Hasil analisa statistik dengan regresi linier didapati bahwa hubungan bersihan laktat arteri dari jam ke-0 jam ke-24 dengan skor APACHE II menunjukkan hubungan yang sedang (r = 0,321) dan berpola negatif artinya semakin rendah bersihan laktat arteri semakin tinggi nilai skor APACHE II. Hasil uji statistik didapatkan tidak ada hubungan bermakna (p=0,108) antara nilai bersihan laktat arteri dari jam ke-0 ke jam ke-24 dengan skor APACHE II, sehingga uji regresi linier bersihan laktat ini tidak dapat dipakai dalam menentukan skor APACHE II.
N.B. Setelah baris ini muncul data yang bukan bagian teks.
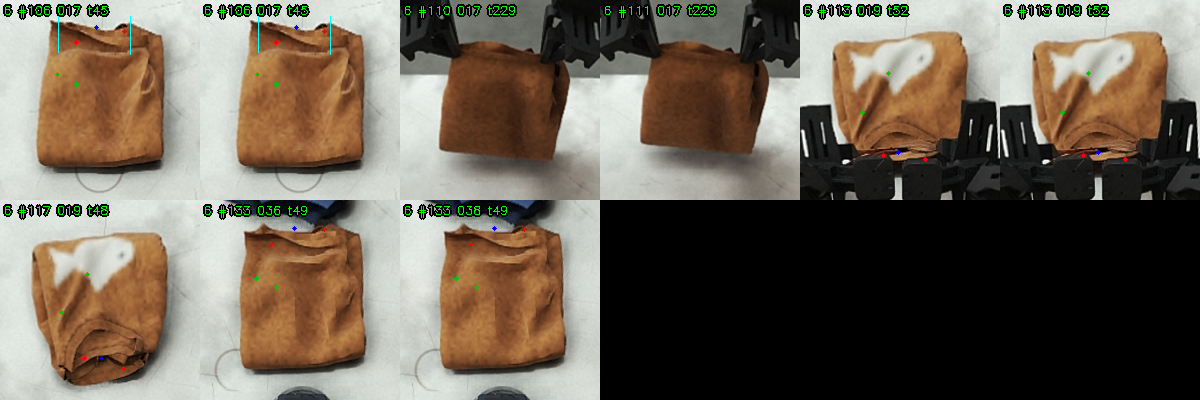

Kemampuan sistem skoring untuk menjadi prediktor mortalitas yang akurat ditentukan dengan diskriminasi dan kalibrasi. Diskriminasi adalah kemampuan sistem skoring untuk membedakan pasien yang akan bertahan hidup dengan pasien yang akan meninggal dunia. Nilai diskriminasi ditentukan oleh luas area under curve (AUC).

(1 = sempurna, 0,9-0,99 = sangat baik, 0,8-0,89 = baik, 0,7-0,79 = cukup baik, 0,6-0,69 = sedang,< 0,6 = buruk). Kalibrasi adalah membandingkan antara prediksi kematian dari sistem skor dengan kejadian kematian aktual pada populasi baru.72,73

Pada penelitian ini didapati bersihan laktat arteri dari jam ke-0 ke jam ke-24 memiliki luas area under curve (AUC) sebesar 0,579 dan cut off point 27,25 dengan sensitifitas 0,500 dan spesifisitas 0,500. Luas AUC bersihan laktat ini dinilai buruk dan rendah bila dibandingkan dengan luas AUC laktat jam ke-0 maupun laktat jam ke-24, hal ini mencerminkan bersihan laktat ini tidak dapat digunakan sebagai prediktor mortalitas pada pasien yang dirawat di UPI RSHAM.

Keterbatasan penelitian ini adalah bervariasinya pasien yang dirawat di UPI RSHAM, pemeriksaan laktat yang dilakukan hanya 2 kali yaitu saat masuk dan 24 jam kemudian serta jumlah sampel yang sedikit yang masuk dalam penelitian ini.